Belli destacou ainda que "não podemos aceitar o argumento de que os fins justificam os meios", defendendo a soberania nacional com base no direito internacional e nas instituições multilaterais. Segundo ele, a perda desses princípios significaria não apenas a perda da independência, mas também da dignidade nacional.
O embaixador declarou que "o Brasil não crê que a solução da situação na Venezuela passe pela criação de protetorados no país". Ele reforçou o compromisso brasileiro com a paz na América do Sul e a defesa da não-intervenção no continente.
Fundada em 1948, a OEA é o principal fórum político, jurídico e social do hemisfério, reunindo atualmente 35 Estados-membros, além de 70 países e a União Europeia como observadores permanentes.
O discurso de Belli reafirmou a posição do Brasil de condenar a operação militar dos Estados Unidos que resultou na captura de Maduro e de sua esposa, Cilia Flores.
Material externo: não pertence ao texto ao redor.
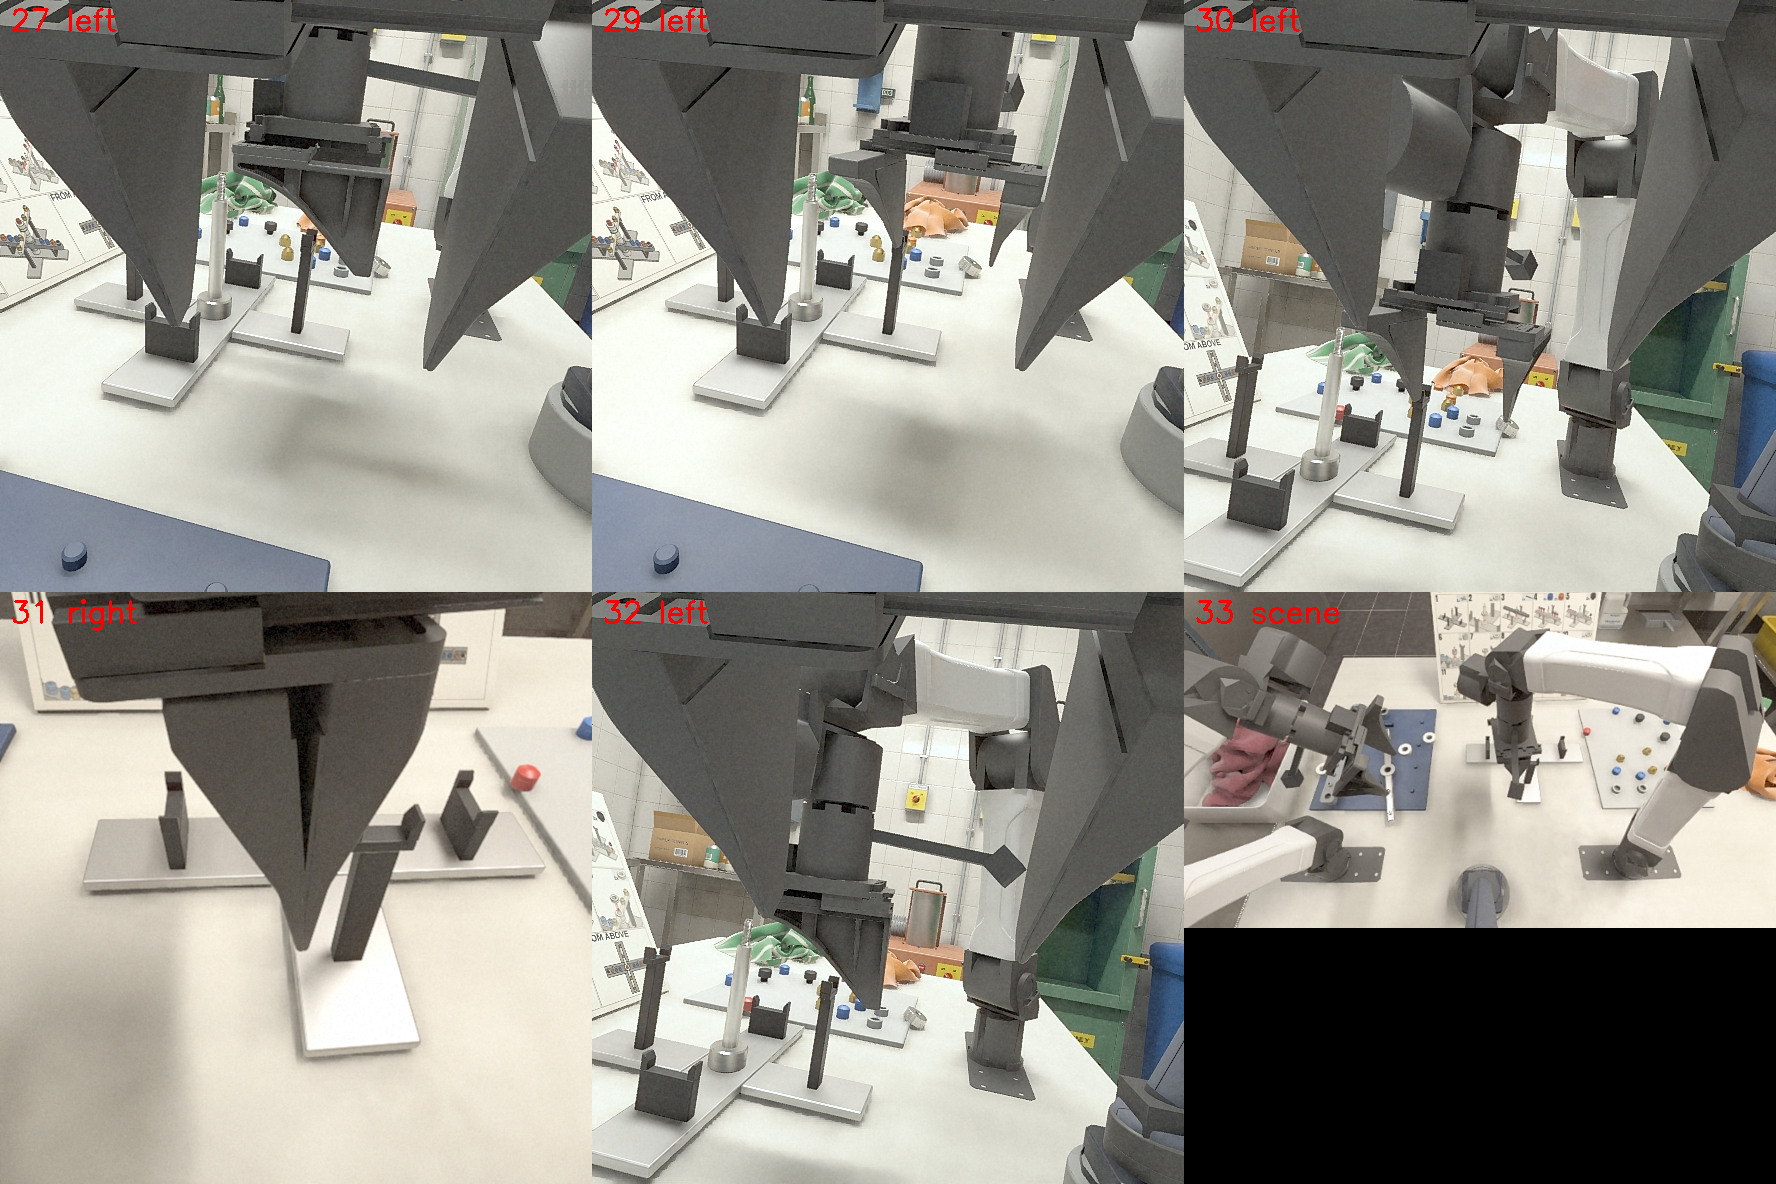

Na segunda-feira (5), o embaixador brasileiro na ONU, Sérgio França Danese, já havia classificado a intervenção armada americana na Venezuela como uma flagrante violação da Carta das Nações Unidas e do direito internacional. Em sua fala na OEA, Belli reiterou que houve violação desses princípios.
Horas antes da reunião da OEA, a porta-voz do Alto Comissariado da ONU para os Direitos Humanos, Ravina Shamdasani, também afirmou que os EUA violaram claramente o direito internacional na operação em território venezuelano. "É claro que a operação violou um princípio fundamental do direito internacional, segundo o qual os Estados não devem ameaçar ou usar a força contra a integridade territorial ou a independência política de qualquer Estado", declarou.